The pattern provides a gauge of 18.5 stitches and 26 rows over 10cm (4'').

Loom & Spindle - The Throwback Swatch-11.jpg

PROCESS

THE DESIGN

Casting on 38 stitches, we started with a base of 4x4 rib running into stocking stitch to test Loch Lomond GOTS in the knitted fabric.

The colourwork chart was incorporated to explore the relationship between the yoke detail and chosen colour palette.

 
Loom & Spindle - The Throwback Swatch-4.jpg
 

THE SWATCH

We tried a few different needle sizes on some pre-swatch swatches. We found a satisfactory fabric was obtained on 4mm (US 6) needles, with a resulting 5 stitches per inch pre-blocking.

For the colourwork component we began by working the two-colour sections with one yarn held in each hand and catching the floats behind the work at regular intervals.

Having had some experience working the yarn from both the left and right hands, this method was quite comfortable for us and we had no trouble working either the knit or purl sides of the fabric.

THE THREE-COLOUR SECTION

Applying our colourwork method to the three-colour sections proved more challenging.

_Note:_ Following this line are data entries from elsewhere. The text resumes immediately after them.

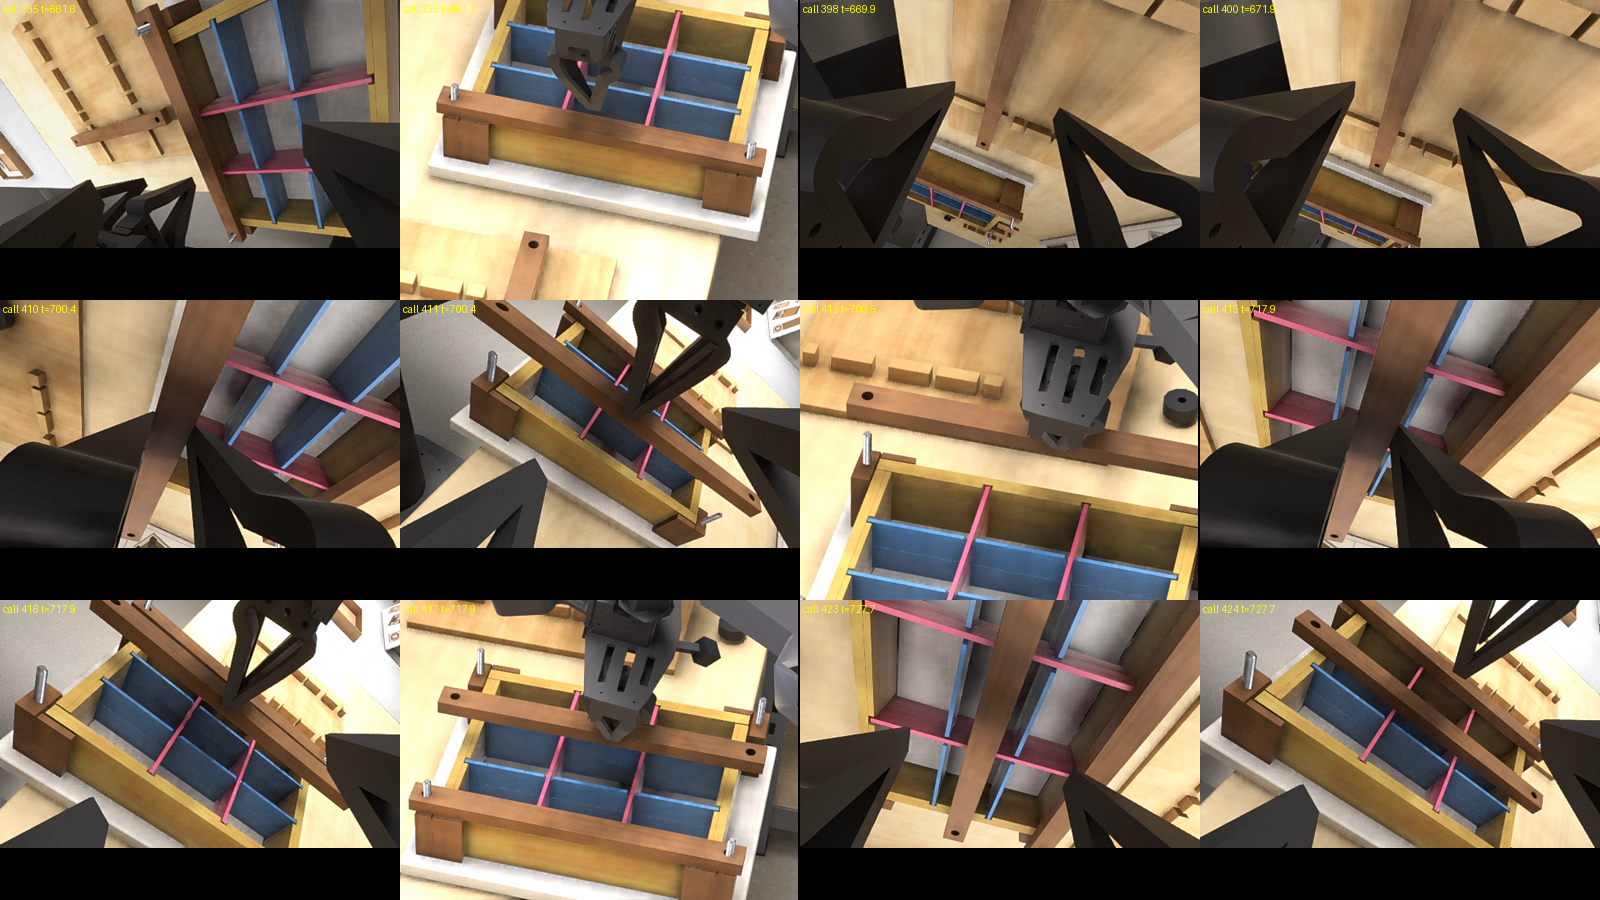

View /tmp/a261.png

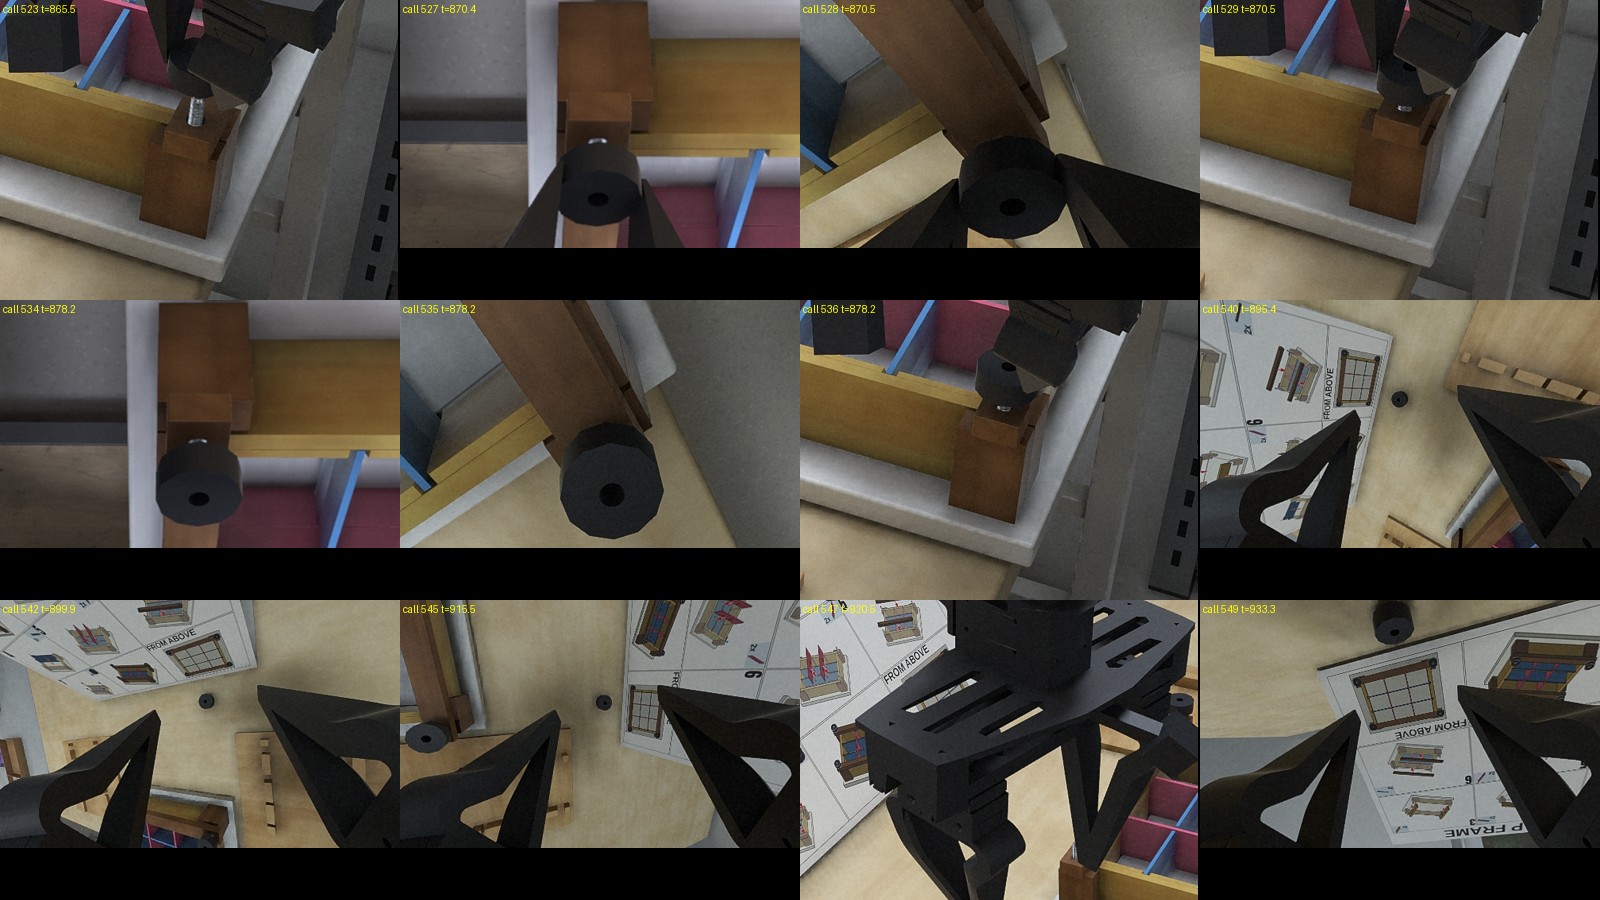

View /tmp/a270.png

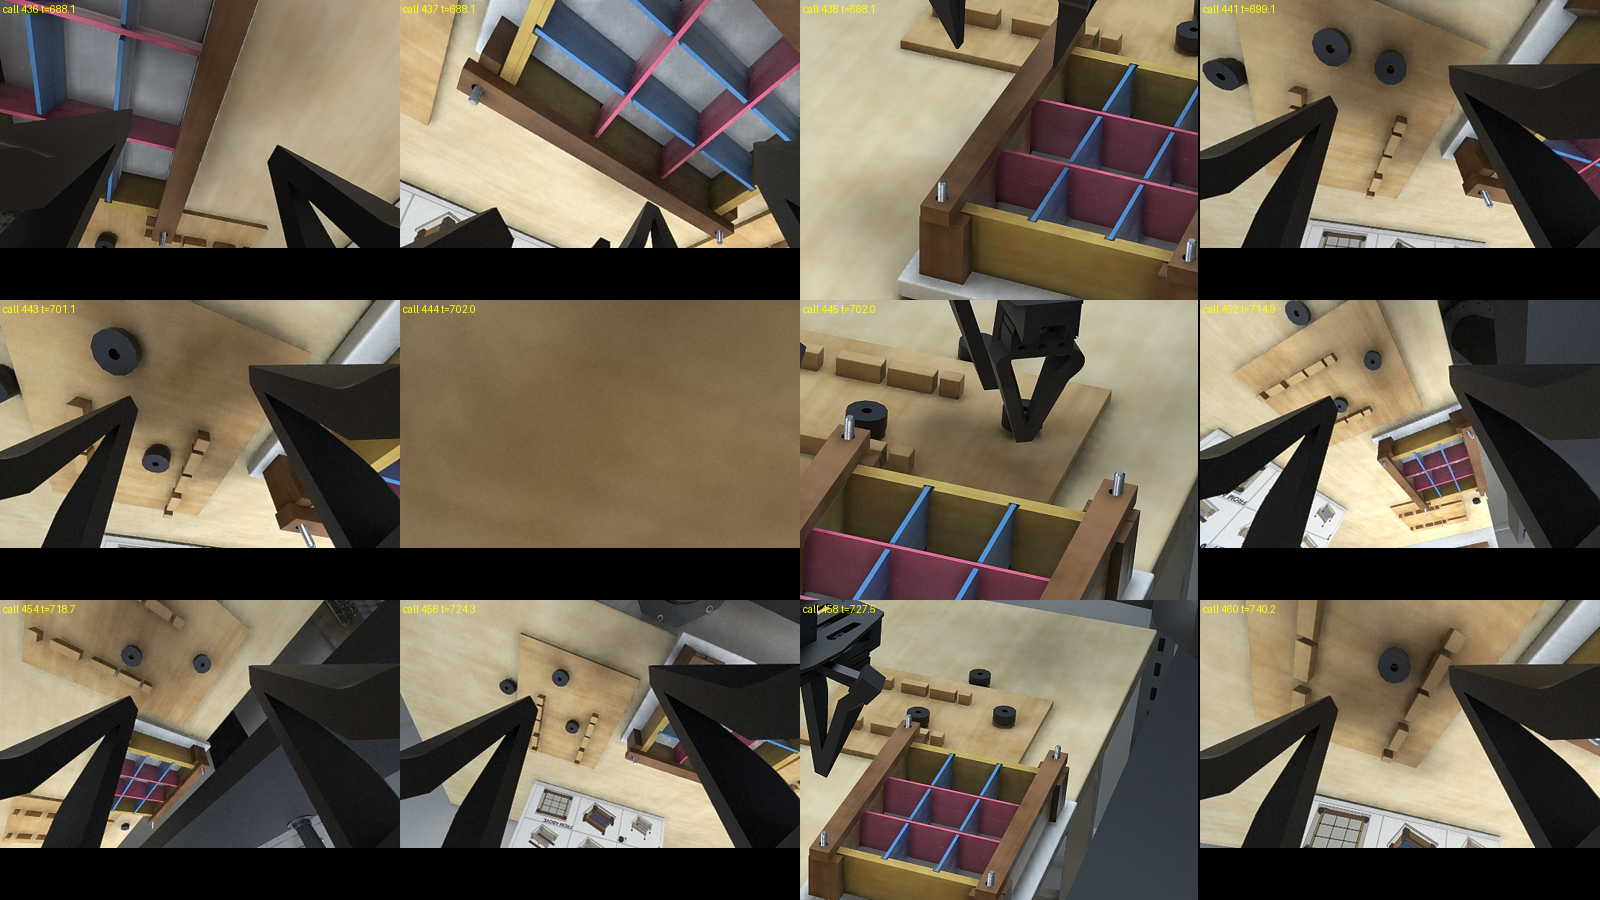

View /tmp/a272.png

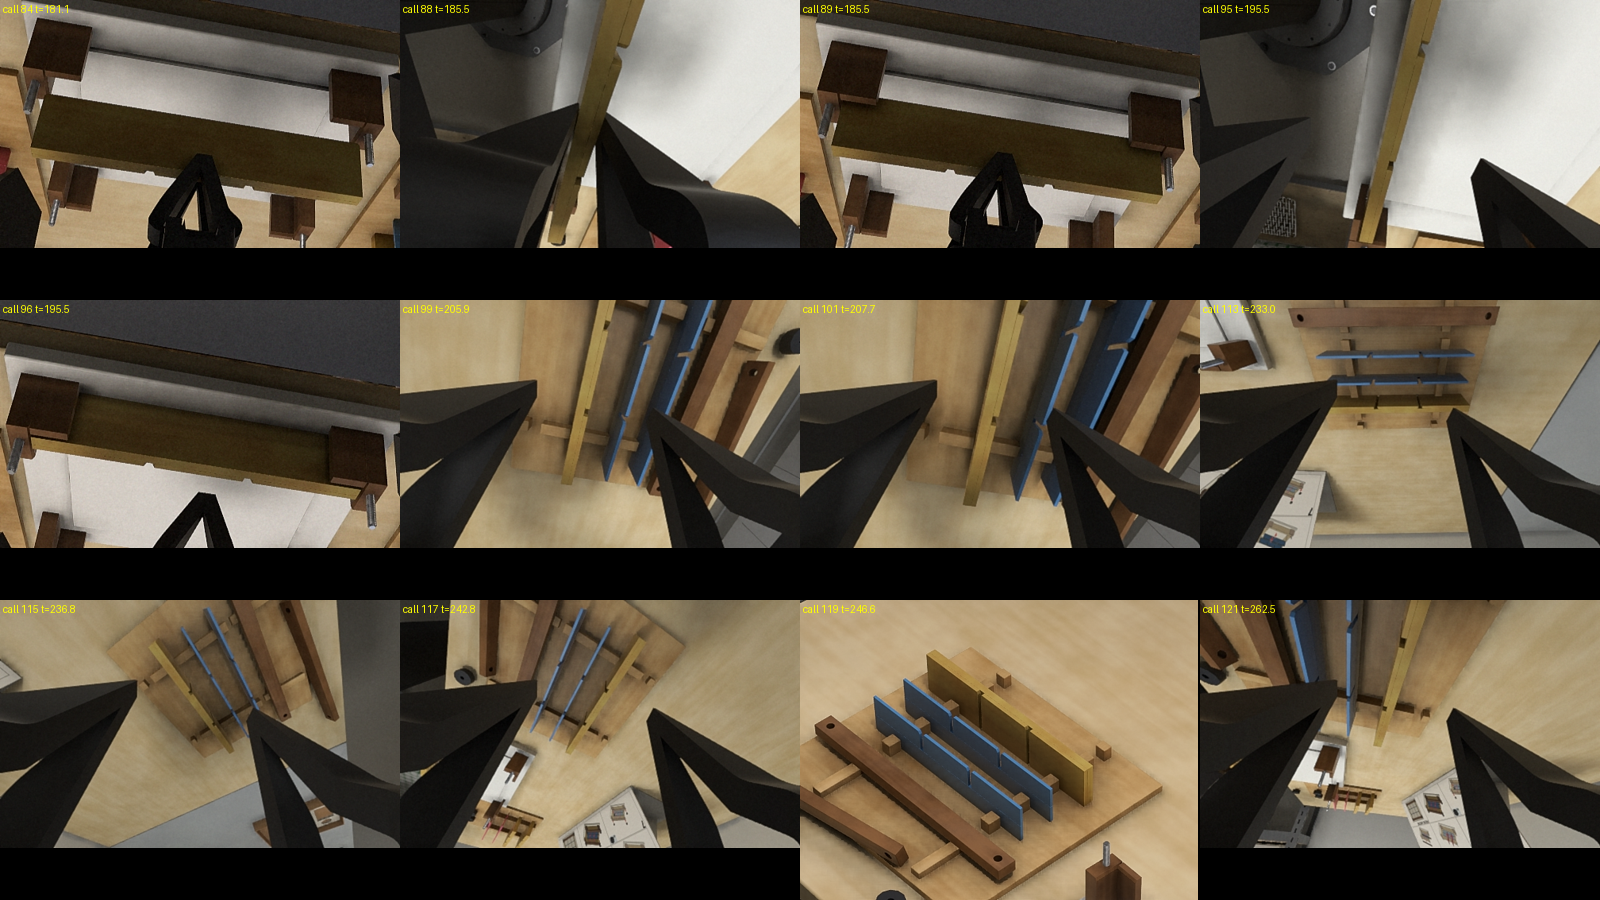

When working with a third yarn (in either hand) we found it difficult to maintain tension, catch floats evenly across the back (particularly on the purl side) and avoid disastrous tangles between the three strands.

After a few attempts at using various stranding techniques and re-organising our yarns we settled on a method that simply removed the problem!

Our solution… working only two colours across the row and slipping the stitch that required the third colour. The row was then worked again, slipping the previously worked stitches and only knitting the stitches required to complete the three-colour sequence.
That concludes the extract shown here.